National und international vertritt Sie das Fachgebiet der Sprech-, Sprach- und Kommunikationsstörungen bei mehrsprachig aufwachsenden Kindern verschiedener Herkunfts- und Familiensprachen.
Zu ihren Arbeitsschwerpunkten in Lehre und Forschung zählen die Früherkennung von Sprachentwicklungsstörungen bei mehrsprachigen Kindern mit Migrationshintergrund oder Fluchterfahrung, sowie Zugänge zur logopädischen Versorgung und Maßnahmen gegen Fehlallokationen. Dabei nimmt Sie eine logopädische Perspektive im Sinne einer am Individuum ausgerichteten evidenzbasierten Praxis unter Orientierung an der ICF-CY ein.
Mit ihrer Arbeit in Lehre, Forschung und Wissenschaftskommunikation verfolgt Sie insbesondere folgende Ziele für eine nachhaltige Entwicklung gemäß der Agenda 2030 der Vereinten Nationen:
1 – Keine Armut
3 – Gesundheit und Wohlergehen
4 – Hochwertige Bildung
10 – Weniger Ungleichheiten
16 – Frieden, Gerechtigkeit und starke Institutionen
17 – Partnerschaften zur Erreichung der Ziele
Judith Häusermann
Kultursensitive Zusammenarbeit mit Eltern in der sprachlichen Diagnostik, Therapie/Förderung und Beratung
Mehrsprachigkeit ist immer auch mit Mehrkulturigkeit verbunden. Für eine gelingende logopädische, pädagogische und pädiatrische Begleitung ist es wichtig, den kulturellen Hintergrund der Eltern zu kennen und in die Zusammenarbeit mit einzubeziehen. Das Konzept der zwei prototypischen soziokulturellen Kontexte nach Borke & Keller (2014) bietet eine hilfreiche Reflexionsgrundlage, um verschiedene Perspektiven auf Erziehungsvorstellungen zu diskutieren und verstehen. Der Vortrag zeigt anhand von Fallbeispielen auf, wie diese kultursensitive Herangehensweise Missverständnisse klären und Anknüpfungspunkte für eine gemeinsame Sichtweise in der sprachlichen Diagnostik, Therapie/Förderung und Beratung ermöglichen kann.
Judith Häusermann schloss im Jahr 2002 ihr Diplom in Logopädie an der Universität Freiburg in der Schweiz ab. Ihre berufliche Laufbahn begann sie als Logopädin im Vorschulbereich am Zentrum für kleine Kinder in Winterthur, wo sie von 2002 bis 2011 tätig war. Anschließend arbeitete sie bis 2020 als Logopädin am Schulpsychologischen Dienst des Kantons Aargau. Seit 2020 ist sie stellvertretende Leiterin und Logopädin im Vorschul- und Schulbereich am Logopädischen Dienst der Stadt Luzern.
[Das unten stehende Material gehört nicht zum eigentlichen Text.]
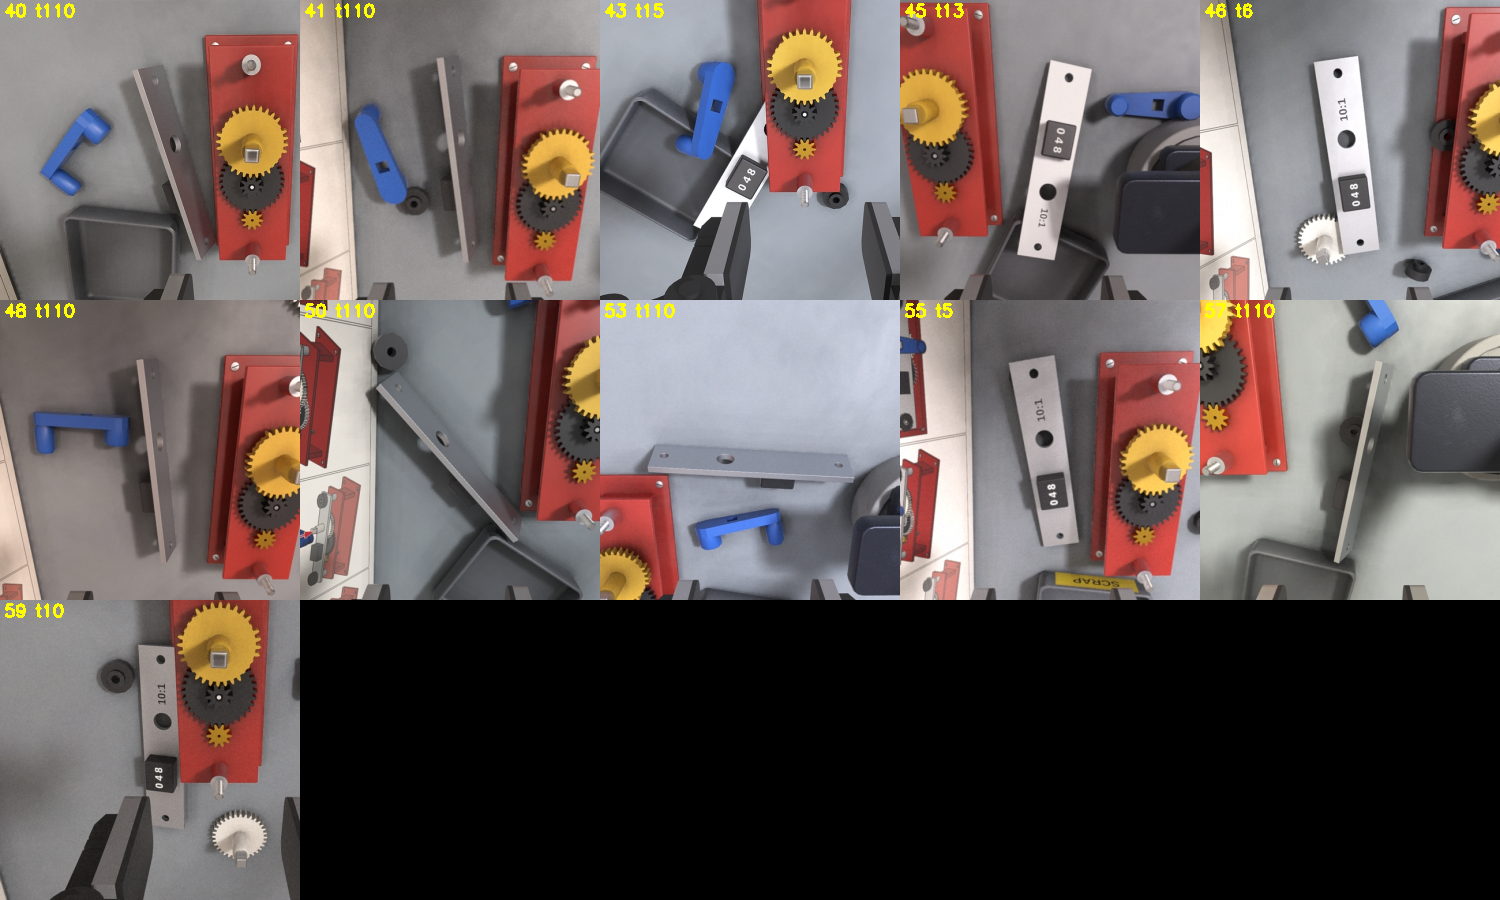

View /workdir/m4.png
Parallel zu ihrer logopädischen Arbeit erwarb sie 2008 einen Master in Allgemeiner Heilpädagogik an der Universität Freiburg. Seit 2009 ist sie als freischaffende Dozentin tätig, mit einem Schwerpunkt auf kindlicher Mehrsprachigkeit. Zudem hat sie seit 2014 einen Lehrauftrag für das Modul Mehrsprachigkeit an der Hochschule für Logopädie Ostschweiz in St. Gallen übernommen.